Torah Reading for Week of October 21-27, 2012
“Ancient Wisdom: Modern Consciousness”
By Rabbi Cheryl Weiner, PhD, ‘07
G-d says to Abram, “Go from your native land and from your father’s house to the land that I will show you.” Not only do we envision our patriarchal archetype forging his life in a new land, we also understand that he has to look inside of himself to forge a new ethical reality, different than that of his father’s or his former culture. As soon as he ventures off on his journey, he is beset with famine and has to go down to Egypt to find sustenance. Before he gets there, he asks his wife to say she is his sister, so that he can offset an attack from Pharaoh. Pharaoh takes Sarai sexually and Abram and his collective are given safe passage. However, G-d besets Pharaoh with plagues and chastises Abram on account of this deception.
On reading this passage, this year, I am struck by its message. This is perhaps the first recorded instance of sex trafficking. Having just returned from the American Jewish World Service Young Rabbi Delegation to Ghana, I have indeed been shown a different land and a different culture. In Ghana, we were exposed to the issues of illegal child slave labor and all of its ramifications. The NGO we partnered with, Challenging Heights, rescues young boys taken to be slaves in the fishing industry on Lake Volta. They also rescue girls forced into prostitution to control the older boys through sexual slavery. Through a school, a rehabilitation trauma center, a women’s empowerment program and micro-finance, Challenging Heights has been able to change the consciousness of an entire community about how to protect children and provide for themselves economically, so that they stop supporting trafficking.
Upon returning home, like Abram, I hear G-d saying that I need to go forth to a new consciousness. I need to see what surrounds me with new eyes. As I tell my story of being in Ghana, I have been directed to government workshops and programs on sex trafficking in Florida and in Miami. I have chosen to watch the documentary, “Half the Sky,” which details the role of sex trafficking of women in numerous communities from Africa to India. G-d, through AJWS, has woken me up.
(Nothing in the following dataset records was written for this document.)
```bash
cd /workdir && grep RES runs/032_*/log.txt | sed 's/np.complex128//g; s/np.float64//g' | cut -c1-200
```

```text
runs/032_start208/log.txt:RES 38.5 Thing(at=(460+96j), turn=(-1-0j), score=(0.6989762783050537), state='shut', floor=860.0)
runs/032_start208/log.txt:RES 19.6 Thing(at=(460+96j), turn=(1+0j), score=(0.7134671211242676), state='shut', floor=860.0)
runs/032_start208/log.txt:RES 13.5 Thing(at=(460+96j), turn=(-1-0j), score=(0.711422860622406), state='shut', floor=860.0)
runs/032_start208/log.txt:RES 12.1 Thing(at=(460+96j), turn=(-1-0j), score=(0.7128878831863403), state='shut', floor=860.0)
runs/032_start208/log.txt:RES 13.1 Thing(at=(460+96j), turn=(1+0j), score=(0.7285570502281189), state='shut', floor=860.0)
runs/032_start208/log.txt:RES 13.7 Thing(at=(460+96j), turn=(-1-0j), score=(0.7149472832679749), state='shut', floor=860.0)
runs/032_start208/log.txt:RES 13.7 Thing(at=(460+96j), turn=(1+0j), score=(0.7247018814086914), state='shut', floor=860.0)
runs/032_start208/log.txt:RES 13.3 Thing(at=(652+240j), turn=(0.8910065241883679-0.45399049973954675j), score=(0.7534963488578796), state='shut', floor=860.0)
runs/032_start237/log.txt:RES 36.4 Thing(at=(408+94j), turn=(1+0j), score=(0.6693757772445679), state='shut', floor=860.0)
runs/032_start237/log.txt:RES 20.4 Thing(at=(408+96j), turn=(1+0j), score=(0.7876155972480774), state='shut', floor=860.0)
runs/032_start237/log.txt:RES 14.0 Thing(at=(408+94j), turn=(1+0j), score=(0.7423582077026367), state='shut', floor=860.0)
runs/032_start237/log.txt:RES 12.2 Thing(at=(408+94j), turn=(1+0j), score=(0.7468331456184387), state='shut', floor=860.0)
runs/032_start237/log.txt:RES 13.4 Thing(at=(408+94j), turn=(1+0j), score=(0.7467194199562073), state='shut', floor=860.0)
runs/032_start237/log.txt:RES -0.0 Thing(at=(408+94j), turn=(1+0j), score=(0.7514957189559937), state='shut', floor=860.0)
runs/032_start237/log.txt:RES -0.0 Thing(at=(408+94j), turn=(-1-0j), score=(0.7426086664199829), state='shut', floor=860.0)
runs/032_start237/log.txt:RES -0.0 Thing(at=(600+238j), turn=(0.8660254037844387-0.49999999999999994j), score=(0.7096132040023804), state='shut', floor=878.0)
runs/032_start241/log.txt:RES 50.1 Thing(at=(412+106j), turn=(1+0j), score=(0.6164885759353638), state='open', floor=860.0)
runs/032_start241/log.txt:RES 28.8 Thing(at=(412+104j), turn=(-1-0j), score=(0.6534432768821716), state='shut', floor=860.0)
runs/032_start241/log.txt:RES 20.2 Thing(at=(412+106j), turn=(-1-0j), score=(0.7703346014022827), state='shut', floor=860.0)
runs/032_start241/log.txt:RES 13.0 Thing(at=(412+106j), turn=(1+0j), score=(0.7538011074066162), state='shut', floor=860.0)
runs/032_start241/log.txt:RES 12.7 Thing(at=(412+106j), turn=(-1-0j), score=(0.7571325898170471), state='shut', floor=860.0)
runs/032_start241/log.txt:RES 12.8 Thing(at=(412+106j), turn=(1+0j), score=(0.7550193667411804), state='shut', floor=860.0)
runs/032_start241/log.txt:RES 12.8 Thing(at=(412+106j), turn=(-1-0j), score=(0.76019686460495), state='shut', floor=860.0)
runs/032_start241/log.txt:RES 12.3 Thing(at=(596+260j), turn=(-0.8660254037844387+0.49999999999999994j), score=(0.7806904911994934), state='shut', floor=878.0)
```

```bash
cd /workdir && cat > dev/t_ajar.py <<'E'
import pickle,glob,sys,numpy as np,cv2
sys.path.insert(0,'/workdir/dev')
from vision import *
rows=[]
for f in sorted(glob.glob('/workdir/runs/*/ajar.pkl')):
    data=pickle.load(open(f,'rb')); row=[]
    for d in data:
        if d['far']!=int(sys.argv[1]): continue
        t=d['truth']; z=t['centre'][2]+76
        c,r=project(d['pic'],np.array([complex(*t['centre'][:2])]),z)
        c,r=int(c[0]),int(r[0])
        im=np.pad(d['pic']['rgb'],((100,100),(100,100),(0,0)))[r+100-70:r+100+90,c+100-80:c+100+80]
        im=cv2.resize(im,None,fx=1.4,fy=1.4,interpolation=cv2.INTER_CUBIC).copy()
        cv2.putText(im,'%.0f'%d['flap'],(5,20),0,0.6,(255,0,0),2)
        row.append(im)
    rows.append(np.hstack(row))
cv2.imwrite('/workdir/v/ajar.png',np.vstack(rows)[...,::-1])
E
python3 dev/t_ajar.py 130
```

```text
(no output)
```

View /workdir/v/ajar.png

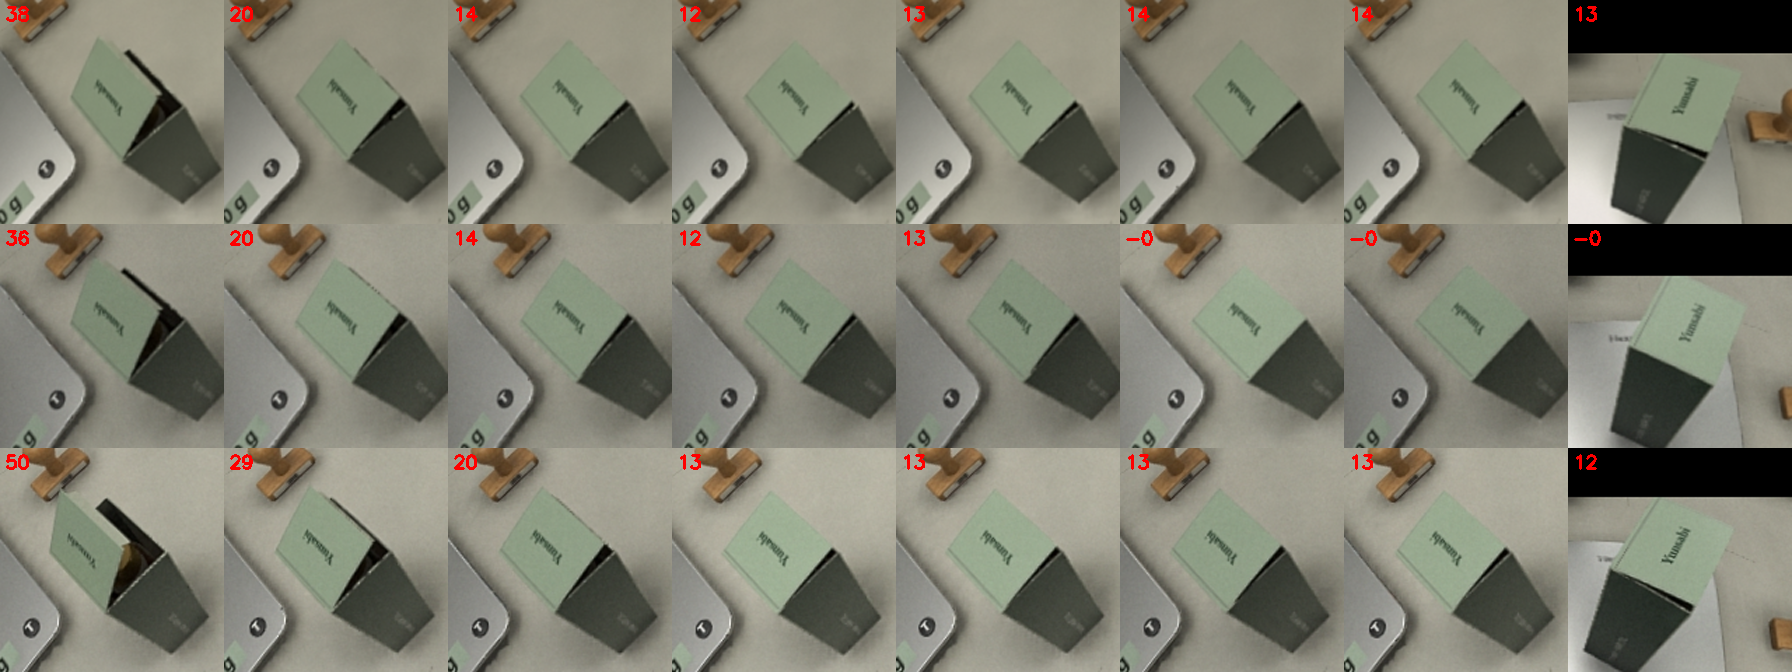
The statistics are staggering. More people are enslaved today than at any other time in history. The U.S. State Department estimates those enslaved through human trafficking ranges from 4 million to 27 million and is the fastest-growing criminal business in the world, second to drug trafficking in profitability, bringing in an estimated $32 billion annually. The majority of those trafficked are young adults and a significant number are children. Almost all have experienced either sexual exploitation or violence, often both.
So how do we take this in spiritually? We recognize that G-d did not want Sarai to be used sexually by Pharaoh. Then, as we move through the Torah this year, we bear witness that G-d does not want slavery or rape or sex trafficking or the appropriation of prostitutes in times of war. Then, we act, by contributing to organizations opposed to slavery and trafficking through tzedakah/contribution, and through advocacy world-wide. The children at Challenging Heights shout their motto from Luke each day, inspiring us to effect change: “To whom much is given, much is expected. “
We have been given much, our Torah, our instruction manual for empowering the disempowered. Thus, much is expected of us. G-d brought Pharaoh to his knees and chastised Abram. Can we do any less?